Nash Equilibrium Between Consumer Electronic Devices and DoS Attacker for Distributed IoT-enabled RSE Systems
Gengcan Chen, Donghong Cai, Zahid Khan, Jawad Ahmad, Wadii Boulila
TL;DR
This work addresses DoS vulnerabilities in IoT-enabled remote state estimation by formulating the defender-attacker interaction as a Nash equilibrium problem. It integrates a remote joint estimation model with a Kalman filter at the remote estimator to reduce device workload and data leakage, and develops centralized and distributed Minimax-DQN algorithms to compute NE in open-loop and closed-loop settings, including a belief-state formulation for partial observability. The results demonstrate rapid convergence and robust NE solutions, with centralized and distributed Minimax-DQN achieving stable performance improvements over state-of-the-art baselines and showing practical potential for large-scale, resource-constrained IoT deployments.

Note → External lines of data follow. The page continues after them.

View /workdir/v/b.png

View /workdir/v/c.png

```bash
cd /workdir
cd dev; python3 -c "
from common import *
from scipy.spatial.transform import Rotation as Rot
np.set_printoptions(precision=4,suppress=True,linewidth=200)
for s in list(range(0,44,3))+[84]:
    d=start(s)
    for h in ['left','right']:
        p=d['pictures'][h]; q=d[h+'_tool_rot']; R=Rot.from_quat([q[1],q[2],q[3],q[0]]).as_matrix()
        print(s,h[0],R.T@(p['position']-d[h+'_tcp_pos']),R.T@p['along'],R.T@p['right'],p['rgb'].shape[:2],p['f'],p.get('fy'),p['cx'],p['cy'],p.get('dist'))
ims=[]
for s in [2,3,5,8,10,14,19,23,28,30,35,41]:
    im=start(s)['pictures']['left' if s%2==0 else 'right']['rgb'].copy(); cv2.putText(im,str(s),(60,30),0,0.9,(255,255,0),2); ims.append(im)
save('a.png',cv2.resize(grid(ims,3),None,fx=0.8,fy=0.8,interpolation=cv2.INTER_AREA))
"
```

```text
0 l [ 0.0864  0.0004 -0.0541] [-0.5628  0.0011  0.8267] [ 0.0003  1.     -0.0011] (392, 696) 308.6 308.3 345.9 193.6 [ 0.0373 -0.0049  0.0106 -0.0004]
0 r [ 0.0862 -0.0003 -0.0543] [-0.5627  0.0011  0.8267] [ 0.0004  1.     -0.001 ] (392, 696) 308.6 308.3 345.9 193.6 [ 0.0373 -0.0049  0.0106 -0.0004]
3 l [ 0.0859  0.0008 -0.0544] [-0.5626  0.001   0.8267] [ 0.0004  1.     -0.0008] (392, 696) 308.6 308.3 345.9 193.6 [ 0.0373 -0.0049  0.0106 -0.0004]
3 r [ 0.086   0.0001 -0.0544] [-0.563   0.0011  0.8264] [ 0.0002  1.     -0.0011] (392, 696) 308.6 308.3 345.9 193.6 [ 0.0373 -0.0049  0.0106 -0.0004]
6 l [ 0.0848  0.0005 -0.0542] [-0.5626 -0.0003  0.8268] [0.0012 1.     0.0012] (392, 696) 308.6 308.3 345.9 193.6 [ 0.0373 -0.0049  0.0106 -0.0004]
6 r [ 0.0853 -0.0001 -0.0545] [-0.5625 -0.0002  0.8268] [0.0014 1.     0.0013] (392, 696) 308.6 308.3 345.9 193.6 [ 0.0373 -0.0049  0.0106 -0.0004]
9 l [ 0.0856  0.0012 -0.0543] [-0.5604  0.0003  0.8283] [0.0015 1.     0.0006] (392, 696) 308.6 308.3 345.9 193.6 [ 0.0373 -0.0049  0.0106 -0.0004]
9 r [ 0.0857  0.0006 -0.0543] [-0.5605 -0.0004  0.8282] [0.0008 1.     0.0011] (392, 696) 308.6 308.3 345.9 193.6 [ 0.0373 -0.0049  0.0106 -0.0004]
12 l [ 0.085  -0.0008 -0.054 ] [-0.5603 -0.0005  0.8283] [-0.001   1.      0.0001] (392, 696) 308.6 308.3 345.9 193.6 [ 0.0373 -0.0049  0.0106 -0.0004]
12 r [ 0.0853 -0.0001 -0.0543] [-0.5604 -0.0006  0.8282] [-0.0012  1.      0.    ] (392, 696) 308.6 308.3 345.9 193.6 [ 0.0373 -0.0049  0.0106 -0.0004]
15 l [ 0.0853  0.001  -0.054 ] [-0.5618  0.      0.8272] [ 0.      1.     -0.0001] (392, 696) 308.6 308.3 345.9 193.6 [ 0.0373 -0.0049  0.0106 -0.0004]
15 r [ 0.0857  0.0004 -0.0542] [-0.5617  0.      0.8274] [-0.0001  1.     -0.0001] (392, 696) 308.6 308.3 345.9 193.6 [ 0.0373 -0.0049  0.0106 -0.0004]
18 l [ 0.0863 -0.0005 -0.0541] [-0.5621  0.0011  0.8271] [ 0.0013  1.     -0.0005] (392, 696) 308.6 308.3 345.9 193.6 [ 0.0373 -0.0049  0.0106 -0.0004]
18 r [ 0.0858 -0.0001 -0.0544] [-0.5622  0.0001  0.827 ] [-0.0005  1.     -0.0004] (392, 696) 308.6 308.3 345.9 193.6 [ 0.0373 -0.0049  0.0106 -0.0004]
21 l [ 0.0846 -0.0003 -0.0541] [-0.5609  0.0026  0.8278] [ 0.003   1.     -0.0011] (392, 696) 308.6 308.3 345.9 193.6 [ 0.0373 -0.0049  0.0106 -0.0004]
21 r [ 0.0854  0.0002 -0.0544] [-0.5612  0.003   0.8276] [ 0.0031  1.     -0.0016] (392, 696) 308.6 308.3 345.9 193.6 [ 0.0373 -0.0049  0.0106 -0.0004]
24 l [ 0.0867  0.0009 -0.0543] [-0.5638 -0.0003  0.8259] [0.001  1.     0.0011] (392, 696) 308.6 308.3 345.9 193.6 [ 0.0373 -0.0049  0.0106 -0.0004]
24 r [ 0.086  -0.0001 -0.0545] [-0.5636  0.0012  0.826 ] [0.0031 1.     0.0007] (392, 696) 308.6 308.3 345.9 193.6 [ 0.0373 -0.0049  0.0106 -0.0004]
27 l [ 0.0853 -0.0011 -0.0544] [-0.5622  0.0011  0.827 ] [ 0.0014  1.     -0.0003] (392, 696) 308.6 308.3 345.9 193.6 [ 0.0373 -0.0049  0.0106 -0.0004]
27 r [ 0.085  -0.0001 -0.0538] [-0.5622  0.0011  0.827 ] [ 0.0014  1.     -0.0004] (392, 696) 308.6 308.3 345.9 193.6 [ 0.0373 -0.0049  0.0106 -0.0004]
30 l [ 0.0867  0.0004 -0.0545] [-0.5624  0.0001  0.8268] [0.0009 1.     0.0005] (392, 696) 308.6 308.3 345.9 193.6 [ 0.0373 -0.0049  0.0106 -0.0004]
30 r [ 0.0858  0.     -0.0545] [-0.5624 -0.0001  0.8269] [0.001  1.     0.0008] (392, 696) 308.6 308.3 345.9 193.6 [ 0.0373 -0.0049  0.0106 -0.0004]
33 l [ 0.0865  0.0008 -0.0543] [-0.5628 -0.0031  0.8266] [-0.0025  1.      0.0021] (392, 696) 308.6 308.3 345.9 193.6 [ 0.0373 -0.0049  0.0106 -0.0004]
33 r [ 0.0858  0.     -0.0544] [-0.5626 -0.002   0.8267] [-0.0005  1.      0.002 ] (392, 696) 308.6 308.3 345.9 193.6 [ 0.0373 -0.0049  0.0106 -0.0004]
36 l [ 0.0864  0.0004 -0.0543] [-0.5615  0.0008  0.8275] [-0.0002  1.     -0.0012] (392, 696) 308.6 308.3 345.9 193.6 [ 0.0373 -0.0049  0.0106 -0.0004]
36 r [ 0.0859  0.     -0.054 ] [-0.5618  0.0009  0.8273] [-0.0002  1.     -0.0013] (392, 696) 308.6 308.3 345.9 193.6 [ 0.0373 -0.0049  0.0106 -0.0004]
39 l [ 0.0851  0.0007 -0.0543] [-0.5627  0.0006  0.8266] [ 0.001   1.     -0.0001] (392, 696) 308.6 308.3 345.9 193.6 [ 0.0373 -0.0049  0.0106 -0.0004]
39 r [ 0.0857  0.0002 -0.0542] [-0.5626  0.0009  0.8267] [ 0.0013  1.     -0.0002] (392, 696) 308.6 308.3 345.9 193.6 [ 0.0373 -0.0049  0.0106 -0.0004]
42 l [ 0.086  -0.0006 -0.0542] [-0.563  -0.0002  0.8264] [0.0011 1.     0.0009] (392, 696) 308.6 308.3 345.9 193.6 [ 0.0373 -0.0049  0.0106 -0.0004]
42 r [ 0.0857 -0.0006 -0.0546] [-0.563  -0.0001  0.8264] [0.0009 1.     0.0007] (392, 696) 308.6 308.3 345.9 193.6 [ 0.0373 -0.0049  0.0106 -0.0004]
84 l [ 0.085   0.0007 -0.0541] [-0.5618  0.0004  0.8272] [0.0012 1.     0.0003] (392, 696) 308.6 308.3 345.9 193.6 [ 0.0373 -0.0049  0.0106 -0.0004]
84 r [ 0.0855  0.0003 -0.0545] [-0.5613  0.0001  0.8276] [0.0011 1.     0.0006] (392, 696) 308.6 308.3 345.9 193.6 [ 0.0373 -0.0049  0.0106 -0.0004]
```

The approach provides a scalable framework for securing real-time monitoring in distributed IoT-enabled RSE systems against DoS attacks, with implications for predictive maintenance and future IoT security research.
Abstract
In electronic consumer Internet of Things (IoT), consumer electronic devices as edge devices require less computational overhead and the remote state estimation (RSE) of consumer electronic devices is always at risk of denial-of-service (DoS) attacks. Therefore, the adversarial strategy between consumer electronic devices and DoS attackers is critical. This paper focuses on the adversarial strategy between consumer electronic devices and DoS attackers in IoT-enabled RSE Systems. We first propose a remote joint estimation model for distributed measurements to effectively reduce consumer electronic device workload and minimize data leakage risks. The Kalman filter is deployed on the remote estimator, and the DoS attacks with open-loop as well as closed-loop are considered. We further introduce advanced reinforcement learning techniques, including centralized and distributed Minimax-DQN, to address high-dimensional decision-making challenges in both open-loop and closed-loop scenarios. Especially, the Q-network instead of the Q-table is used in the proposed approaches, which effectively solves the challenge of Q-learning. Moreover, the proposed distributed Minimax-DQN reduces the action space to expedite the search for Nash Equilibrium (NE). The experimental results validate that the proposed model can expeditiously restore the RSE error covariance to a stable state in the presence of DoS attacks, exhibiting notable attack robustness. The proposed centralized and distributed Minimax-DQN effectively resolves the NE in both open and closed-loop case, showcasing remarkable performance in terms of convergence. It reveals that substantial advantages in both efficiency and stability are achieved compared with the state-of-the-art methods.